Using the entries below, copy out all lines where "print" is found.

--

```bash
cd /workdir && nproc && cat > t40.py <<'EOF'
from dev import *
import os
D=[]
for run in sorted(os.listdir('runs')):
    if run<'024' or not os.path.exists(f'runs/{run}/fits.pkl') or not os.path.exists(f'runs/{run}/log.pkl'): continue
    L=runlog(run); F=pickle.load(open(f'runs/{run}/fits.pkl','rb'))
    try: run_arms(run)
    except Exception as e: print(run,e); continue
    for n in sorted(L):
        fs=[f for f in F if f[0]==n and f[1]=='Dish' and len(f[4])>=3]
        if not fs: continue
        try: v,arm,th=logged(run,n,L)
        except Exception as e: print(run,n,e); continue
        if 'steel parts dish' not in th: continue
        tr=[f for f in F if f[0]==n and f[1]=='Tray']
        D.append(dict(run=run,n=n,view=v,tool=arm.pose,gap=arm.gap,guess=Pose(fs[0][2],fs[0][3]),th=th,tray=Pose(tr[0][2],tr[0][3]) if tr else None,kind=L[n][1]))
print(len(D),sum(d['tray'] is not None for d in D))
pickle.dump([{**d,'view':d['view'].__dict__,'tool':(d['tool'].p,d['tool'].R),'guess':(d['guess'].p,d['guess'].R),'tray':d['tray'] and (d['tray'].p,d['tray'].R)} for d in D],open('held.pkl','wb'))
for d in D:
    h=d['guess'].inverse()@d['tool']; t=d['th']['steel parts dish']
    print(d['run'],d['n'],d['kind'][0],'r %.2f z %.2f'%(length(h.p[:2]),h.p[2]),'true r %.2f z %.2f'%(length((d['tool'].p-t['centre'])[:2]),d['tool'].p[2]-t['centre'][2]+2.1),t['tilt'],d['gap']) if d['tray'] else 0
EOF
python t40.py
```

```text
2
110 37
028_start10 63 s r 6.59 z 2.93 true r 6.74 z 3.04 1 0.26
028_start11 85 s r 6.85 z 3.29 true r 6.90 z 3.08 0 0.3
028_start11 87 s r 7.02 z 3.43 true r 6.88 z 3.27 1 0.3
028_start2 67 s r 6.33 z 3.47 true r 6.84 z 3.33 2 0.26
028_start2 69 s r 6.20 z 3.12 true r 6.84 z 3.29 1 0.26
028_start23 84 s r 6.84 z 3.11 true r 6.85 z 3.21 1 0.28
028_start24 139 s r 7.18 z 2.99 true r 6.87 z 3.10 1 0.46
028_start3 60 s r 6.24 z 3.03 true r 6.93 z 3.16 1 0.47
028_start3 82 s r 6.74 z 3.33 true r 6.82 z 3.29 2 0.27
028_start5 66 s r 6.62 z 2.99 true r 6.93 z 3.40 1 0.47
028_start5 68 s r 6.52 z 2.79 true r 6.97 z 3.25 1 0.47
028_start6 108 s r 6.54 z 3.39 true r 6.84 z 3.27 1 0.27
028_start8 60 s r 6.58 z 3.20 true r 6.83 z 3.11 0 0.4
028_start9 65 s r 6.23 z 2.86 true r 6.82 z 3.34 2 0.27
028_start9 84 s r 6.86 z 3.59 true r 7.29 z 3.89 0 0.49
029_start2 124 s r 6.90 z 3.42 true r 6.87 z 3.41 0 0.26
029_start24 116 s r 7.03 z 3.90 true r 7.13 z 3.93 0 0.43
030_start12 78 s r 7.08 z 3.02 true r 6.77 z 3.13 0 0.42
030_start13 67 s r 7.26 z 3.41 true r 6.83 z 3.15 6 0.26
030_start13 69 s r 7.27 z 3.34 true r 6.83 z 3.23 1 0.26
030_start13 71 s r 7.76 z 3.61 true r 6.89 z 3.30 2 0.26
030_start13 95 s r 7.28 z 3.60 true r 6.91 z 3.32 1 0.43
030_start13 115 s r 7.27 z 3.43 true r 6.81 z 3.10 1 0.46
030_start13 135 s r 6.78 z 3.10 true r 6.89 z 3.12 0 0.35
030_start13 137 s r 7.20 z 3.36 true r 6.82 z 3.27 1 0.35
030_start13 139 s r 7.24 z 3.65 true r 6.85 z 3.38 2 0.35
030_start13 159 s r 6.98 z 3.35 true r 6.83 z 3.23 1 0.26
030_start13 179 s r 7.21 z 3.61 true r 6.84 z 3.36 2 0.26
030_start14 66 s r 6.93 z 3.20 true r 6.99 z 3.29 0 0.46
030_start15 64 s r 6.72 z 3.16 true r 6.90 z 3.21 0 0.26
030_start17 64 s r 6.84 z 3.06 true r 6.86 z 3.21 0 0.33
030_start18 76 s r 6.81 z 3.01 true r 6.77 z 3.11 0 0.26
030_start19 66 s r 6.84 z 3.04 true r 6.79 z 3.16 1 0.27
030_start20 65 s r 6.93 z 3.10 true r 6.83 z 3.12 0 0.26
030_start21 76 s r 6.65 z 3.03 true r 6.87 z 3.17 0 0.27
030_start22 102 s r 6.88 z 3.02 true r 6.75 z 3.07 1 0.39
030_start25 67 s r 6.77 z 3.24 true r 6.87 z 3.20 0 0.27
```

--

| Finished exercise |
    except Exception as e: print(run,e); continue
        except Exception as e: print(run,n,e); continue
print(len(D),sum(d['tray'] is not None for d in D))
    print(d['run'],d['n'],d['kind'][0],'r %.2f z %.2f'%(length(h.p[:2]),h.p[2]),'true r %.2f z %.2f'%(length((d['tool'].p-t['centre'])[:2]),d['tool'].p[2]-t['centre'][2]+2.1),t['tilt'],d['gap']) if d['tray'] else 0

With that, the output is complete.